Artigianato con carta riciclata, la mostra di Di Federico

PESCARA. «Chi lavora con le sue mani è un lavoratore. Chi lavora con le sue mani e la sua testa è un artigiano. Chi lavora con le sue mani e la sua testa e il suo cuore è un artista», diceva San...
PESCARA. «Chi lavora con le sue mani è un lavoratore. Chi lavora con le sue mani e la sua testa è un artigiano. Chi lavora con le sue mani e la sua testa e il suo cuore è un artista», diceva San Francesco d’Assisi.
E sulla vena artistica di Antonio Di Federico, 70 anni, pescarese, si può certamente scommettere. Nato con una chiara predisposizione alla pazienza e alla meticolosità, si è da tempo convinto che la carta destinata al macero _ giornali, riviste, volantini pubblicitari e vecchi libri _ può riprendere vita trasformandola in qualcosa di utile, persino di esteticamente pregevole. Originario di Piano d’Orta, ex dipendente Telecom in pensione, Di Federico è un artigiano autodidatta.

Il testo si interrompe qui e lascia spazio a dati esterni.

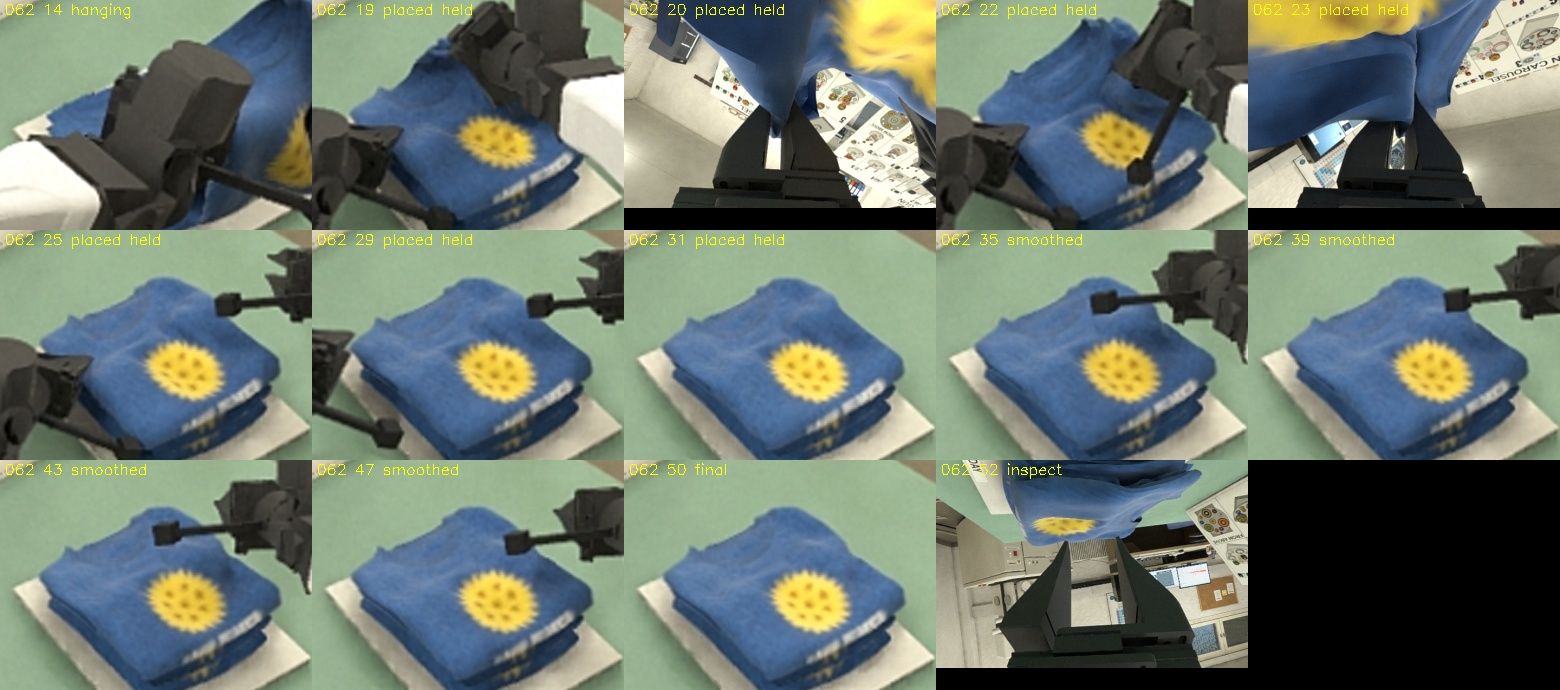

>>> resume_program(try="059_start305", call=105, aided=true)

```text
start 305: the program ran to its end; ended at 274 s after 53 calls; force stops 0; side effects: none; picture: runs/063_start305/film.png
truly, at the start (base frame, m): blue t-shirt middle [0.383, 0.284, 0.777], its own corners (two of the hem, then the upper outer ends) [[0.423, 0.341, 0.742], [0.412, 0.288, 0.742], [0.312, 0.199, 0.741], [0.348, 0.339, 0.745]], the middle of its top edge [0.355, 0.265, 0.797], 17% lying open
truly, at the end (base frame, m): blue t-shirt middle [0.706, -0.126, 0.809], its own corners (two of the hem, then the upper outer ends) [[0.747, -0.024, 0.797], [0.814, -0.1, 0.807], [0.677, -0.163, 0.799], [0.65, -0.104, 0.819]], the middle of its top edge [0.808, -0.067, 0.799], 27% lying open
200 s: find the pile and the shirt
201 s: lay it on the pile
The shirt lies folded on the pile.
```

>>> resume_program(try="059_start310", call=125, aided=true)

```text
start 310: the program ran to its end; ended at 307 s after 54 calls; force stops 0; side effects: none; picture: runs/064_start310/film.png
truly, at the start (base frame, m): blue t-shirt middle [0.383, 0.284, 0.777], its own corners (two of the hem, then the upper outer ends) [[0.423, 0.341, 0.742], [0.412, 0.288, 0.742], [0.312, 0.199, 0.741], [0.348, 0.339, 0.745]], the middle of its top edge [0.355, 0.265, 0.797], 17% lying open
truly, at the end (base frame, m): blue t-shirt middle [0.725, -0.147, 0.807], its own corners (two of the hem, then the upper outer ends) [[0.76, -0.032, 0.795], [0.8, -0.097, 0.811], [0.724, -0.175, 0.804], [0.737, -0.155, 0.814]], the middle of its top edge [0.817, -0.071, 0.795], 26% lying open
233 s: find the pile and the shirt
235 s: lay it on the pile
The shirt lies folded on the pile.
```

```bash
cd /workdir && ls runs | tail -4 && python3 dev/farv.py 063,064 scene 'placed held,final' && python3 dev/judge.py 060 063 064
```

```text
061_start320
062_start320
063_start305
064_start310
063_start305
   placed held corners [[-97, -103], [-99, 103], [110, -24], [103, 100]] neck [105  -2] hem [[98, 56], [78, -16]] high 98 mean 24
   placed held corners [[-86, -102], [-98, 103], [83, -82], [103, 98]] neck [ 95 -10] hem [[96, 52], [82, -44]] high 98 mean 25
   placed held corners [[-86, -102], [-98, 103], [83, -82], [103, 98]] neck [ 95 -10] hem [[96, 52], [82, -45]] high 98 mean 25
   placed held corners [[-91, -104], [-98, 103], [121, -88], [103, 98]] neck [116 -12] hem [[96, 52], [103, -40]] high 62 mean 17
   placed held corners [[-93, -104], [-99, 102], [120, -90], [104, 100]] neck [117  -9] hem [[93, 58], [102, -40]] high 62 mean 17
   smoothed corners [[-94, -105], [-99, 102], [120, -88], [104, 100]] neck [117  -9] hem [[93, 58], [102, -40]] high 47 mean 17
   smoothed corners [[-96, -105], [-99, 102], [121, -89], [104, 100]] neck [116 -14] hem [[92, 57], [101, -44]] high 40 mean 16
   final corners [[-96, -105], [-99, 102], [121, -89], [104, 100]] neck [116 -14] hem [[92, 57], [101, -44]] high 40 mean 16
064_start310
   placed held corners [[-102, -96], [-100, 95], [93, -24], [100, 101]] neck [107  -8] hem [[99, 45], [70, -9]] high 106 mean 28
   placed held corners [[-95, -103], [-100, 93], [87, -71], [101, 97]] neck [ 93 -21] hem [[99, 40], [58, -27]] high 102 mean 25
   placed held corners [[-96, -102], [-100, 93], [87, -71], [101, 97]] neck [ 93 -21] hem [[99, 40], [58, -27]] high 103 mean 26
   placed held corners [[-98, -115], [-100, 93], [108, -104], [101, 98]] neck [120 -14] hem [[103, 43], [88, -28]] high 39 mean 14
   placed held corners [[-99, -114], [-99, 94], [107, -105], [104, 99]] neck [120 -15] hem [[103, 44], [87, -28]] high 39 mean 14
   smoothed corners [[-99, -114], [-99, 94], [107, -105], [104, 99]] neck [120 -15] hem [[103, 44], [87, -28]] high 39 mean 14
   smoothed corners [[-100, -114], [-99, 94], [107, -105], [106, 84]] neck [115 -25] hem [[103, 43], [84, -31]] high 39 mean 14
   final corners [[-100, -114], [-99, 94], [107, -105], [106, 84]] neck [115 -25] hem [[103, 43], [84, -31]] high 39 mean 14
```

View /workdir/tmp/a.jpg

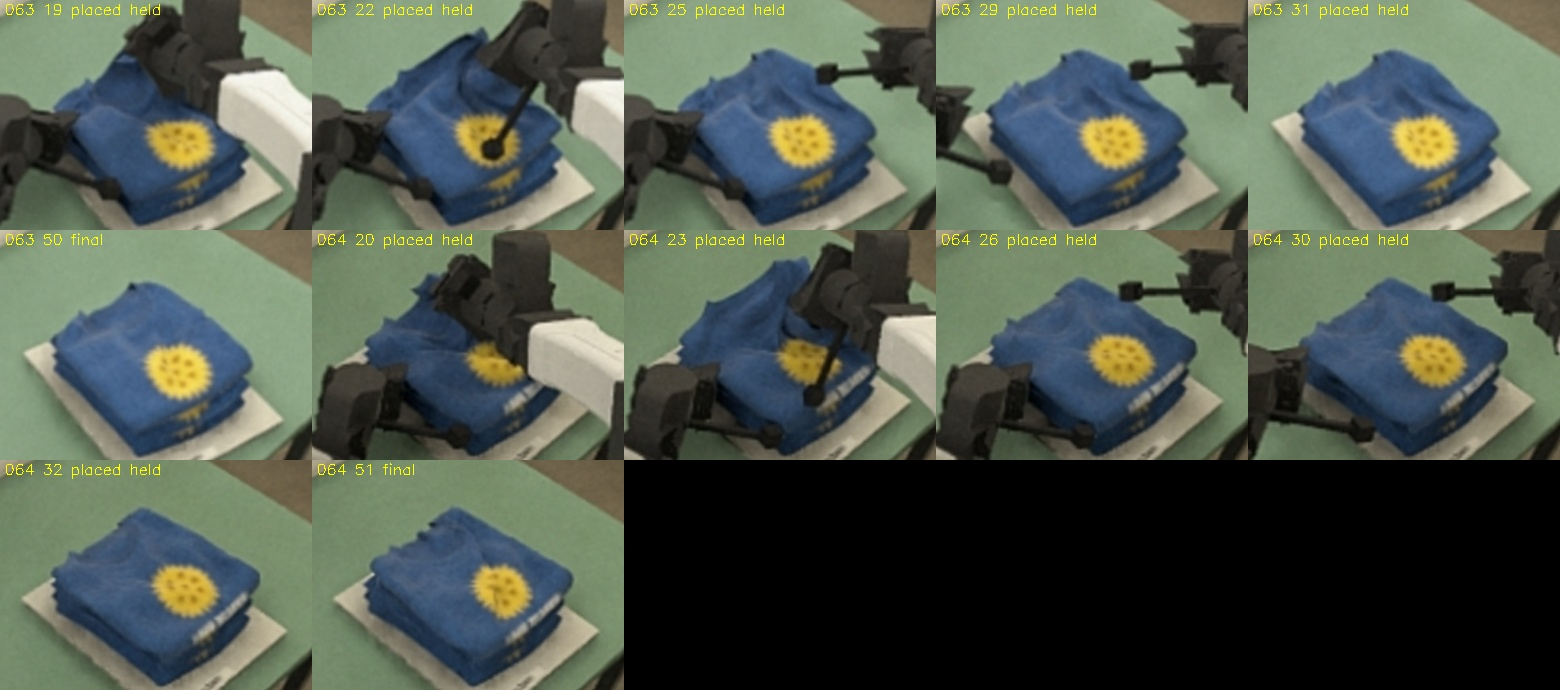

Esporrà i suoi lavori, da domenica al 14 aprile, nel circolo Aternino, a Pescara (piazza Garibaldi, orari 10-12.30; 15.30-19.30, ingresso libero).
La sua mostra è fatta di tantissimi pezzi: cesti, vasi, lampade, portaoggetti, borse, quadri, decorazioni, idee regalo, bigiotteria, oltre che vere opere d’arte da ammirare nei particolari, come la locomotiva esposta nel piazzale della stazione centrale, un trabocco e il faro di Ortona.
Di Federico ha cominciato la sua attività di artigiano creativo con le cannucce fatte di carta (tessitori) per realizzare i primi portapenne, ma ogni giorno riesce a inventare o a riprodurre qualcosa di nuovo. Questa sarà la sua prima esposizione pubblica. L’ha tanto desiderata, voluta e alla fine l’ha realizzata da solo. Con un desiderio di fondo: dimostrare che cosa può essere il riciclo creativo, che cosa si può ottenere con la carta e la fantasia. Cosa si può fare per non entrare in conflitto con l’ambiente e il mondo in cui viviamo. (f.c.)